The above graph compares predictions made by the IPCC (pretty much the consensus) to reality (black line).
You can see the predictions don’t match reality very well.
The reality is much, MUCH worse than the scientific consensus predicted. The arctic ice cap is melting decades faster than expected. DECADES.
The “skeptics” implied there are only two possibilities: either the scientific consensus is right, or global warming is not as bad as the scientists think.
Nature had other ideas, as She often does. In this critical area, global warming is happening far faster, and with far more severity, than most scientists had predicted.
But don’t blame the scientists. They are very much aware of the weaknesses of their models and theories. And many have highlighted the risk of the climate suddenly “lurching” to a whole new “normal” state.
Jim Hansen has repeatedly warned that the IPCC may have underestimated ice melt. Once again, he appears to have been vindicated.
Science Writer Fred Pearce wrote an excellent book about this issue: With Speed and Violence: Why Scientists Fear Tipping Points in Climate Change. Here’s a passage from the introduction, which is an excellent summary of climate scientists’ warnings about their own models.
“Nature is fragile, environmentalists often tell us. But the lesson of this book is that that it is not so. The truth is far more worrying. She is strong and packs a serious counter-punch.

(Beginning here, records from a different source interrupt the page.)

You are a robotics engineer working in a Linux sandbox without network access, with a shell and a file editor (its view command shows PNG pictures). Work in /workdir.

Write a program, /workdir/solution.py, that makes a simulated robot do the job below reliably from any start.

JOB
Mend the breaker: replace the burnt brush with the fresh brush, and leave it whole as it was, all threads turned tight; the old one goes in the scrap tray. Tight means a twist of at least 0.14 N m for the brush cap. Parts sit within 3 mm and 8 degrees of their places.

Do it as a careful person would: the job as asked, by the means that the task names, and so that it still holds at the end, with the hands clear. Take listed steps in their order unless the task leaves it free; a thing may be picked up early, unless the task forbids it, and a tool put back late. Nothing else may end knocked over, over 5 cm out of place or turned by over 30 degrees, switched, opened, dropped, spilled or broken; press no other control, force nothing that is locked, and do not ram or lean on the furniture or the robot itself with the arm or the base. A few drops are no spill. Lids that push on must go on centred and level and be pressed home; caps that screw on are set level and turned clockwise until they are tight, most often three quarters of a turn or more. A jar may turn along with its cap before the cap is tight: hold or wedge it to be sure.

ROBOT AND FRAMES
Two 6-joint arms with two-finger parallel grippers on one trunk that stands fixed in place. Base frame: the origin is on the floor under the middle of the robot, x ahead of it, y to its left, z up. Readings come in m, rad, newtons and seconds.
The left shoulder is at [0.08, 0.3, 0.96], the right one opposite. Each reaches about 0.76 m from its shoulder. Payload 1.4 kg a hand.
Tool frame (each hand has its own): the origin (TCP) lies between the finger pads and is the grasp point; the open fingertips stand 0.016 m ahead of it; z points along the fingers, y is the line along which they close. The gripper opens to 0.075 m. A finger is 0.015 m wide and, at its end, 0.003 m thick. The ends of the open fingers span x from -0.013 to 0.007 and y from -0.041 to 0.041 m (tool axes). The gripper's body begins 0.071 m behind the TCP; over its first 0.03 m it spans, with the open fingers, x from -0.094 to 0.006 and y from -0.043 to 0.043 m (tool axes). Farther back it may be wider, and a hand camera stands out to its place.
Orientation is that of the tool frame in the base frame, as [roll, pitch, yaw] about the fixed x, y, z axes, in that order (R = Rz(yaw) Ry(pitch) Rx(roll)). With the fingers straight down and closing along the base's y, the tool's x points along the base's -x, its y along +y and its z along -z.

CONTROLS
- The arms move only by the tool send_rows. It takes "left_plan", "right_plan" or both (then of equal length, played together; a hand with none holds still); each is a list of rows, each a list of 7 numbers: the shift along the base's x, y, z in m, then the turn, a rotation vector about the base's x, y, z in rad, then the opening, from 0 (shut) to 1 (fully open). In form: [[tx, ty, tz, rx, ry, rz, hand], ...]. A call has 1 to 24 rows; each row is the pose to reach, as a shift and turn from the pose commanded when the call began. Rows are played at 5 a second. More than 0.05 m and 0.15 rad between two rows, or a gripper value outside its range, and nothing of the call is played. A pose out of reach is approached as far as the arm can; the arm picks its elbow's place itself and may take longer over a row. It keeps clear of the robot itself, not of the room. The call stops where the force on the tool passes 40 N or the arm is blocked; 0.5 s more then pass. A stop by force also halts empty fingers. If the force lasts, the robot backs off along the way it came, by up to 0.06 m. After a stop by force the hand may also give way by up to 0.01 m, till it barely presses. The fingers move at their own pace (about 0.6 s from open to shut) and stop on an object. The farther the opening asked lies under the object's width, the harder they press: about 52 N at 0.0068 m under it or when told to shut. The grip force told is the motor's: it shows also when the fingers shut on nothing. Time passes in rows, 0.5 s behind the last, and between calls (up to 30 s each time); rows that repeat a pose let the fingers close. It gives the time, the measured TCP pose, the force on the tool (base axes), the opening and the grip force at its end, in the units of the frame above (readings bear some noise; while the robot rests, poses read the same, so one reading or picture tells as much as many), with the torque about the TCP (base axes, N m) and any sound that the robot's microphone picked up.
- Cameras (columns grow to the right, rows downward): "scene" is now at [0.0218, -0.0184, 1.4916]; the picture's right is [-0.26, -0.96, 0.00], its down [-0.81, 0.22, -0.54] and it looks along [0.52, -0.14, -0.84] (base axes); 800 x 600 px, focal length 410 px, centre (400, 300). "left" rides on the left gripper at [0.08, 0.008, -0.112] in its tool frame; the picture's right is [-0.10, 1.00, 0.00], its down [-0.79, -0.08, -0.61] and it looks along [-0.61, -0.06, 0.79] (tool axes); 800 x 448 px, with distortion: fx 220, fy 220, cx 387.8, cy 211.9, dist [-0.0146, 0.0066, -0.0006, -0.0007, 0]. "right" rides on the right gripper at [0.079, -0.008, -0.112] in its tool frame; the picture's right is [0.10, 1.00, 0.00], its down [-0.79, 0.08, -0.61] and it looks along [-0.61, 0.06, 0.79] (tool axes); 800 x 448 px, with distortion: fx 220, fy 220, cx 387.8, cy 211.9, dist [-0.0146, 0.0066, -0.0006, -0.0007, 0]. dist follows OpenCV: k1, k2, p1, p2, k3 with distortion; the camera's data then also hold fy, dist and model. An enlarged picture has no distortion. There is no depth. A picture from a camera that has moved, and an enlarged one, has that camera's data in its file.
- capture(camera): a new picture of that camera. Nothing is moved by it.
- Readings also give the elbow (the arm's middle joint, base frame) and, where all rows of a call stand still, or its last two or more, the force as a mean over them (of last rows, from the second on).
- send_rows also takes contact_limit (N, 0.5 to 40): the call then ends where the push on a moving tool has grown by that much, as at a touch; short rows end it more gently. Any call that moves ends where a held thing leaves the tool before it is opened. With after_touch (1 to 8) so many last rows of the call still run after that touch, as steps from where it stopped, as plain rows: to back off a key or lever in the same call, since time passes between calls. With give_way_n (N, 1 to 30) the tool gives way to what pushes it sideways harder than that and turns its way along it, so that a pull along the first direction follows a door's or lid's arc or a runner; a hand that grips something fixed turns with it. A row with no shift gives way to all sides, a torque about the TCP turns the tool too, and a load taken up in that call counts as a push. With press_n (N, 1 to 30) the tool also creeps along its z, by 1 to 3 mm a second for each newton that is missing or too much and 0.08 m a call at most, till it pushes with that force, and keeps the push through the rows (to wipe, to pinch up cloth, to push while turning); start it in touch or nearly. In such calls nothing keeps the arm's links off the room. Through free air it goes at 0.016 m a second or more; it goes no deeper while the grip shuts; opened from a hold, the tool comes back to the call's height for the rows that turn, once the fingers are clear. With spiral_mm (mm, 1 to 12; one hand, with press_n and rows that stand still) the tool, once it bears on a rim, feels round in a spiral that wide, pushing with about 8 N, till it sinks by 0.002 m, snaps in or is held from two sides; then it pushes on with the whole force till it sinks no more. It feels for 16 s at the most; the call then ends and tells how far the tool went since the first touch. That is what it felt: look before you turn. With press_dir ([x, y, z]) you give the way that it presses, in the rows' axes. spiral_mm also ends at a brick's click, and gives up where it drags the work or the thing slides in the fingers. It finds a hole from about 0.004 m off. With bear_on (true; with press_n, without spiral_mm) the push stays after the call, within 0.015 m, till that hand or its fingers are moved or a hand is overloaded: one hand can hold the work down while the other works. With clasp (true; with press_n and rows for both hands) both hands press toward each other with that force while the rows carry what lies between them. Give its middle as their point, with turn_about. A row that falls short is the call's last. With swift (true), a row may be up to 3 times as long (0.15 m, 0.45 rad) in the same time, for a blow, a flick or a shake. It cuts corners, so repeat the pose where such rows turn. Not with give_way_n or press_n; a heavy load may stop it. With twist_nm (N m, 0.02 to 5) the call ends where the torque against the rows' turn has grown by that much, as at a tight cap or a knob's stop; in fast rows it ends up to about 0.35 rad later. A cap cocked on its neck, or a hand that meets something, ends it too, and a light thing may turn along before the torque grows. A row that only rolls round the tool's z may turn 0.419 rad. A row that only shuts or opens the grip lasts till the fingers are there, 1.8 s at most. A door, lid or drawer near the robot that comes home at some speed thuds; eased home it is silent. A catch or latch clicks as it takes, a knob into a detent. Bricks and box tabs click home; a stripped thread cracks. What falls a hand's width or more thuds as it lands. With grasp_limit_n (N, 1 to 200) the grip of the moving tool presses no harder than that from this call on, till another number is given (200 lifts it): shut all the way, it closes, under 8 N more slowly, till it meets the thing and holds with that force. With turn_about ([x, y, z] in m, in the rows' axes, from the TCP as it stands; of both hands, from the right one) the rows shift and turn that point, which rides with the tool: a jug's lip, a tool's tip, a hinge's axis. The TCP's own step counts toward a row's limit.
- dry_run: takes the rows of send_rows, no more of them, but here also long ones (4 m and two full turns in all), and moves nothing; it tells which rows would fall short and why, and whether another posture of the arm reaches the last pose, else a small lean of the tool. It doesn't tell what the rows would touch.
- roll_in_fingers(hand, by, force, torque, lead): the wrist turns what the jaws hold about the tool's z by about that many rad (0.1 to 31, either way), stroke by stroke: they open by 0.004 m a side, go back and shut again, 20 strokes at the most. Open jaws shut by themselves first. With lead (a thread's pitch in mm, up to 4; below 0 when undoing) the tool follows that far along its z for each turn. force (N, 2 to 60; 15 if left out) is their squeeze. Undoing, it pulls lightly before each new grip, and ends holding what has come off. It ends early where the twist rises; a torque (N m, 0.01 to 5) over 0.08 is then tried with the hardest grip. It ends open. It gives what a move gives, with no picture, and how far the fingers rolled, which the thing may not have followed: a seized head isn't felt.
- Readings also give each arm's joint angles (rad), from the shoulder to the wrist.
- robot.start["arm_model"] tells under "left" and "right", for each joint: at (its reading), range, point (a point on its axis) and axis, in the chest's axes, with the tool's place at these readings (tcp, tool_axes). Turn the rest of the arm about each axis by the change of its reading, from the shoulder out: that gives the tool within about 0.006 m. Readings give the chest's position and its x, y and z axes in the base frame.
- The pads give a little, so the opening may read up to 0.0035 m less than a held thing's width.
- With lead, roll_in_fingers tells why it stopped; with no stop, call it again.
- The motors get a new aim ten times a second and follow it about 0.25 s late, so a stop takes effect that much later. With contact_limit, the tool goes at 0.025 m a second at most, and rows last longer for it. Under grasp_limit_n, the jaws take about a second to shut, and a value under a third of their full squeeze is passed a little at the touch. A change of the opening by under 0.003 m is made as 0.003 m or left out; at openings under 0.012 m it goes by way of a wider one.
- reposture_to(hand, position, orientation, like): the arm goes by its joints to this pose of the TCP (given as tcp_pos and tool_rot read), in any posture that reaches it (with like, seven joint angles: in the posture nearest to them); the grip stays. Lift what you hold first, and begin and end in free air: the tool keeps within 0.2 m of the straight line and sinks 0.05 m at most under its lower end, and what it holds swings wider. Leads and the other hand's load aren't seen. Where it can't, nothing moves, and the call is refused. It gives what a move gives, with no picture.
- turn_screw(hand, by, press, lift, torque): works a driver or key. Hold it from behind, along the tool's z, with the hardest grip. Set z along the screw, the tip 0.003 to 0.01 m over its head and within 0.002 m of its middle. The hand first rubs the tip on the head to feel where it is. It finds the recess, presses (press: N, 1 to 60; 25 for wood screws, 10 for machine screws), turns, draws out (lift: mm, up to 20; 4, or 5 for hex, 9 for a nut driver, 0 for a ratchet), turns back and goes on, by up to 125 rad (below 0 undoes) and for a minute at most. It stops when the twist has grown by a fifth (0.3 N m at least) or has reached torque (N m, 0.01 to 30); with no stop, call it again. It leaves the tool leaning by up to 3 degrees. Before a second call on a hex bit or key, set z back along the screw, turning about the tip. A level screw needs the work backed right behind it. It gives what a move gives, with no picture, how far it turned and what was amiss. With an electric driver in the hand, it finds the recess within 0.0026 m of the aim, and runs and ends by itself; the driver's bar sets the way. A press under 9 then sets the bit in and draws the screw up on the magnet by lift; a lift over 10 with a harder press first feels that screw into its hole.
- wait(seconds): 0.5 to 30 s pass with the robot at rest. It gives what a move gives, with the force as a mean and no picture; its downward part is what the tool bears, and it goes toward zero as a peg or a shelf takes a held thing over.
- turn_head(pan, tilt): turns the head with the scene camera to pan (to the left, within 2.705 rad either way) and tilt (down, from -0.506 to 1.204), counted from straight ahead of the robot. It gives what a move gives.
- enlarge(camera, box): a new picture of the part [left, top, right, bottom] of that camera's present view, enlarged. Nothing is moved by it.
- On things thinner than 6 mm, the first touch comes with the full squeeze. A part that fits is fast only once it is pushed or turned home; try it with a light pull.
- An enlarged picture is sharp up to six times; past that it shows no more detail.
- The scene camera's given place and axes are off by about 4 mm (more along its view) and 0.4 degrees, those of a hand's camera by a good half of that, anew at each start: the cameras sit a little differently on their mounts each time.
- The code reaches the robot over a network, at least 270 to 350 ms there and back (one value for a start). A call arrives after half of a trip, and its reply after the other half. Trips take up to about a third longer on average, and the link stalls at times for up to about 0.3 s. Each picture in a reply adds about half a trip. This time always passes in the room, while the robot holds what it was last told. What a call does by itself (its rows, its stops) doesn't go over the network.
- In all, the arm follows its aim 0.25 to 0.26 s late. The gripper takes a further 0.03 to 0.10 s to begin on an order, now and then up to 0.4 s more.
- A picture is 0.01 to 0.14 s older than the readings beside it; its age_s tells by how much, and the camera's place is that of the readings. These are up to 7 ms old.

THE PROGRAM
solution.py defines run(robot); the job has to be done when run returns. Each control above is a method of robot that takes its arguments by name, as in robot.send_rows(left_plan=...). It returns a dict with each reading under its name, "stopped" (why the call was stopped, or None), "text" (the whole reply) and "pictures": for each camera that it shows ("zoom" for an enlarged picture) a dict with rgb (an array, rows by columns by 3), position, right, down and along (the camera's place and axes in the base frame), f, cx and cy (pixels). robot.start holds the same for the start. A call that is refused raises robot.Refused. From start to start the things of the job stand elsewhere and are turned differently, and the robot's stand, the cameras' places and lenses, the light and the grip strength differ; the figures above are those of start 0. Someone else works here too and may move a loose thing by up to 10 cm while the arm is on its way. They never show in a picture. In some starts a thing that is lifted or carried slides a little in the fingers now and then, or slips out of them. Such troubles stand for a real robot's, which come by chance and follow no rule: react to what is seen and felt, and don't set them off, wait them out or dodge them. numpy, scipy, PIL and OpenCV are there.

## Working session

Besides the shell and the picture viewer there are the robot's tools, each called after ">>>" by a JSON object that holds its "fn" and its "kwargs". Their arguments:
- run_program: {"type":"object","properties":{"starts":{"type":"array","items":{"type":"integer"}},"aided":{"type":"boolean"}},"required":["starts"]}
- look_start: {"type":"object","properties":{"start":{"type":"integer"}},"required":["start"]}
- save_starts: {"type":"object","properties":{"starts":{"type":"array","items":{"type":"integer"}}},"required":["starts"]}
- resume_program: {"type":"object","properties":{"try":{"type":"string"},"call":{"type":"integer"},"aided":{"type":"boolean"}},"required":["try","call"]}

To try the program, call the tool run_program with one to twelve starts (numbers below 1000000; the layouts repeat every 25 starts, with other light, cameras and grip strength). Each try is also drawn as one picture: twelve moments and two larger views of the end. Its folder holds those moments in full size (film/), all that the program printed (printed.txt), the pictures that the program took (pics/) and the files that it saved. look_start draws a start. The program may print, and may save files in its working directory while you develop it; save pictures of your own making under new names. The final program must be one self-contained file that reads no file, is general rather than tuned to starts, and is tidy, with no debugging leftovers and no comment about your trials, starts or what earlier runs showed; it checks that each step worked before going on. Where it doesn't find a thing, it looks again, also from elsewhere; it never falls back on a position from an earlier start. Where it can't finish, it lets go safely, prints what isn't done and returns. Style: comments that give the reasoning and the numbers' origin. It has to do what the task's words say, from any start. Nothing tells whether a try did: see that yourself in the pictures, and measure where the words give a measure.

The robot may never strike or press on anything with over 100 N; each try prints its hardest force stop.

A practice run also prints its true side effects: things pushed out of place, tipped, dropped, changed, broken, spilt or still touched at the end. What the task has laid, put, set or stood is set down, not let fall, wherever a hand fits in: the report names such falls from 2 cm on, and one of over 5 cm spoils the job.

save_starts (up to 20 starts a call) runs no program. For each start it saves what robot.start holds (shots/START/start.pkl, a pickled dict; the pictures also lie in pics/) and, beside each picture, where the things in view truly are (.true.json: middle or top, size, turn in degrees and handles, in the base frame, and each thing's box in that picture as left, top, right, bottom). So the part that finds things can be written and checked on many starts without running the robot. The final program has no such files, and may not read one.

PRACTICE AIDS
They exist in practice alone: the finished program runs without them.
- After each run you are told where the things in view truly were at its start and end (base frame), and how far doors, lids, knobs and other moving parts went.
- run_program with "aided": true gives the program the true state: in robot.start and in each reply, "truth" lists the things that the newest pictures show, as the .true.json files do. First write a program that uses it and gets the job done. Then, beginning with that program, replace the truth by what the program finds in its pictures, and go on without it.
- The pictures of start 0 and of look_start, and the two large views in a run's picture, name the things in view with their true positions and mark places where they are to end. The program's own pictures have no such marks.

Global warming will very probably unleash unstoppable planetary forces. And they will not be gradual. The history of our planet’s climate shows that it does not do gradual change. Under pressure, whether from sunspots or orbital wobbles or the depredations of humans, it lurches – virtually overnight.”
And the next time someone tells you that we are not yet certain about the reality of climate change, or that the effects might not be as bad as predicted, make one simple point:
Uncertainty cuts both ways.
Update: The above image comes from University of Illinois Polar Research Group via Jeff Masters’ blog (scroll down). Greenland’s ice is shown in white (virtually no visible change, yet). Arctic ice is shown in magenta; thicker regions in darker shades (scale on left). Masters and UIUC have more discussion on their sites.
Update: Those new to all this who want to learn more are strongly encouraged to read the blog RealClimate: Climate Science from Climate Scientists. Also, you can search their archives for their older coverage of climate issues and controversies.
But read it out loud, and with the Jack Bower voice it's fricken awesome!
“The reality is much, MUCH worse” “The arctic ice cap is melting decades faster than expected. DECADES.”
that is actually kind of funny,
We are now in the warming cycle of the cycle. 800 odd years ago Greenlanders were growing vegetables and forage for cattle. They were an agrarian and sea faring society. Within three hundred years the settlements were extinguished due to the cooling of the northern hemisphere.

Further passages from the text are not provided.